Асмус Валентин Фердинандович (1889–1965), философ, литературовед, профессор Московского университета. Асмус Ирина Сергеевна (1893–1946), первая жена В.Ф. Асмуса. Пастернак посвятил ей стихотворение «Лето» (1930). Друзья Зинаиды Николаевны и Генриха Густавовича Нейгауза и, позднее, Бориса Леонидовича Пастернака.

9

мне было тогда только девятнадцать лет. – Зинаиде Николаевне было двадцать два года.
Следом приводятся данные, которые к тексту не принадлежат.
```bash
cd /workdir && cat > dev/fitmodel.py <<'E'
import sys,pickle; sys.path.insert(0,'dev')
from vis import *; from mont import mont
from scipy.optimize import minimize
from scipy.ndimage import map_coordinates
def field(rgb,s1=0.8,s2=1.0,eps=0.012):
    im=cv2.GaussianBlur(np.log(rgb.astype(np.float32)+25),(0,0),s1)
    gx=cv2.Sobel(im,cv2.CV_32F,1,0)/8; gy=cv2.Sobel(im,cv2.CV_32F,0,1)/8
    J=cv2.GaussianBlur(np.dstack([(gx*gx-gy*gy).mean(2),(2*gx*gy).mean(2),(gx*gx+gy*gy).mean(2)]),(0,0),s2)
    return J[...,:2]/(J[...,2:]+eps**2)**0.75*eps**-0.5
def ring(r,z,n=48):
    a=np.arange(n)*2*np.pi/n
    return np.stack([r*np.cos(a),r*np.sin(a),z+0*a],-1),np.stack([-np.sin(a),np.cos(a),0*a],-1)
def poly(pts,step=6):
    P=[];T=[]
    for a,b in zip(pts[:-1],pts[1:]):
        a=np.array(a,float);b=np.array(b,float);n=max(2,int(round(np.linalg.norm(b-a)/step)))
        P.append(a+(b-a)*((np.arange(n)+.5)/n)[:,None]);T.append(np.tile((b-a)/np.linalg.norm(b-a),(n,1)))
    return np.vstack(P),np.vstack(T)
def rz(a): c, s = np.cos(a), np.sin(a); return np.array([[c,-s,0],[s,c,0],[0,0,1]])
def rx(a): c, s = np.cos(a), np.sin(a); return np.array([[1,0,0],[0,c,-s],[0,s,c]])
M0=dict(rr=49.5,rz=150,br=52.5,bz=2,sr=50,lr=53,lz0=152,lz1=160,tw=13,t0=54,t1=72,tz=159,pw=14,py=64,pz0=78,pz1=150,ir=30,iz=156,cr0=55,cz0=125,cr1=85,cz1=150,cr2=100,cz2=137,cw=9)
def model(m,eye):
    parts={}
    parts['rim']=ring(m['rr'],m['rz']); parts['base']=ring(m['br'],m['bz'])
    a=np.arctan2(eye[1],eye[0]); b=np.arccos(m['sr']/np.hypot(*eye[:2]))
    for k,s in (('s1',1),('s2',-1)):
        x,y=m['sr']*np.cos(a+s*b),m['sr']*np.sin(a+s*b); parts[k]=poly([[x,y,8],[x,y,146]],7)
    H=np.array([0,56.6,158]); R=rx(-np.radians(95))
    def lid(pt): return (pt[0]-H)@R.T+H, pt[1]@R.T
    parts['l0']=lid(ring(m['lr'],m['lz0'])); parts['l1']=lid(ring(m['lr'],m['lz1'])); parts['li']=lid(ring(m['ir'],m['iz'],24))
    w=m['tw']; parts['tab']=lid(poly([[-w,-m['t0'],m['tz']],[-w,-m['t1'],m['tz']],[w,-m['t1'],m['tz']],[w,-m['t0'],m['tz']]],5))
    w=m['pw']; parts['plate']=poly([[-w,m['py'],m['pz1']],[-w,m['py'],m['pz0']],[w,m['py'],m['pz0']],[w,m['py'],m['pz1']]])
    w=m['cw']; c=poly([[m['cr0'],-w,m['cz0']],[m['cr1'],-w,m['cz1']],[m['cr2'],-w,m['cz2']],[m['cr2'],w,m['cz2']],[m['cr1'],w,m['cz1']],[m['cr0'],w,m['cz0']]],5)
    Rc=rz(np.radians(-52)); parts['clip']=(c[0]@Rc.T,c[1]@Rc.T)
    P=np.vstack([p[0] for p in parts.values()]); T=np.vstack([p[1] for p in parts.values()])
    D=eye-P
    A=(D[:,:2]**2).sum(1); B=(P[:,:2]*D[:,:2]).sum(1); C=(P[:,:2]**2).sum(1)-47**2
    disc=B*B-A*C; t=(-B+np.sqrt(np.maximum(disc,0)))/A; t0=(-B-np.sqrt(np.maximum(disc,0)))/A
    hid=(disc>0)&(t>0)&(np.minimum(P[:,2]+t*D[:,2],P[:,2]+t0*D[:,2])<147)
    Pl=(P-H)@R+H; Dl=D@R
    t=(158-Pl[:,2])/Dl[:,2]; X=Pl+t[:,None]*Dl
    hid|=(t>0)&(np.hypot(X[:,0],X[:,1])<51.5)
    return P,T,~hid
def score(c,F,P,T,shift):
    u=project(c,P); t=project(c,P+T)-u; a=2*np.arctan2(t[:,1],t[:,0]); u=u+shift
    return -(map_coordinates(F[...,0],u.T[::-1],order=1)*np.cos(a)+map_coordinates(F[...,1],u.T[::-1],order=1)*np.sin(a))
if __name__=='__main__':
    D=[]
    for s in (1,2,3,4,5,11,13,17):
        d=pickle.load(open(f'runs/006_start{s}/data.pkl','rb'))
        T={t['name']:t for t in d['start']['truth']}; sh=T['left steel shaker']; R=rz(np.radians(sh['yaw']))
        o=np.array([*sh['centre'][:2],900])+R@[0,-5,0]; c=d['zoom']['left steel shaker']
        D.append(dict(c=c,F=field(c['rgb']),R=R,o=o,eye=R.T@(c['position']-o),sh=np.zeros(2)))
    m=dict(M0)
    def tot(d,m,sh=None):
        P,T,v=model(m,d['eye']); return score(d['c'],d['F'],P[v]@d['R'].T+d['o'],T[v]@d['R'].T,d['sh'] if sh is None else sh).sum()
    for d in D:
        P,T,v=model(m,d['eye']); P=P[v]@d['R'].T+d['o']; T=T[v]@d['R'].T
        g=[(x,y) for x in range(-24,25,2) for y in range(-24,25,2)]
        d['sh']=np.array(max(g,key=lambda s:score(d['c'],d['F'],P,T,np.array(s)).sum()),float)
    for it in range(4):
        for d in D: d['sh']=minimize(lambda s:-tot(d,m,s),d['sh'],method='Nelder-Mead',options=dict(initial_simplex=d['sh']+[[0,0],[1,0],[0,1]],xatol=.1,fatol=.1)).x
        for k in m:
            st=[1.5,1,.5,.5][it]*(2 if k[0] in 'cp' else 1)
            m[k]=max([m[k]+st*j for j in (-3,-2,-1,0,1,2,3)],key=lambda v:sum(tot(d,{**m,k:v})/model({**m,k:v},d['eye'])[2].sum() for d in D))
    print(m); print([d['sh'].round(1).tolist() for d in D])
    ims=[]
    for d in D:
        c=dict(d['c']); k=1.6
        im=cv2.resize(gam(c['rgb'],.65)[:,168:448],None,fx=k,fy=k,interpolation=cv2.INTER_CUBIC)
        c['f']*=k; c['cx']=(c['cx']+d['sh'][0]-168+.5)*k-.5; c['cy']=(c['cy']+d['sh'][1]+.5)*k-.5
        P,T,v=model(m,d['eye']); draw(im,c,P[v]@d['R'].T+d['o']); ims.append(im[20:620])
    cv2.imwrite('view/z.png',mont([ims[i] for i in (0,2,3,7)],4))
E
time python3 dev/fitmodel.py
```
Горовиц Владимир Самойлович (1904–1989), крупнейший пианист-виртуоз XX века, ученик В.В. Пухальского и Ф.М. Блуменфельда. Окончил Киевскую консерваторию (1921). В 1925 году эмигрировал, с 1928 года жил в США.

10

тоже перебрались в Москву. – Асмусы переехали в Москву в 1926 году.

11

Нейгауз Адриан Генрихович (1925–1945), старший сын Зинаиды Николаевны и Генриха Густавовича Нейгауза.

12

два года назад… – Нейгауз Милица Генриховна (р. 1929), дочь Милицы Сергеевны и Генриха Густавовича Нейгаузов, математик.

13

Нейгауз Станислав Генрихович (1927–1980), младший сын Зинаиды Николаевны и Генриха Густавовича Нейгауза, пианист.

14

Мильштейн Натан Миронович (1904–1992), один из крупнейших скрипачей прошлого столетья. В 1920–1925 годах концертировал с Горовицем. С 1925 живет за границей, с 1928 года – в США.

15

книжку стихов Пастернака «Поверх барьеров». – Вероятно, речь идет о сборнике «Две книги. Стихи» (М. – Л., 1927), на котором в 1930 году автором была сделана первая дарственная надпись Зинаиде Николаевне.

16

с женой и сыном. – Пастернак Евгения Владимировна, урожденная Лурье (1898–1961), художница, первая жена Пастернака.

Пастернак Евгений Борисович (р. 1923), сын Евгении Владимировны и Бориса Леонидовича Пастернак, писатель, литературовед, биограф и издатель книг Б.Л. Пастернака.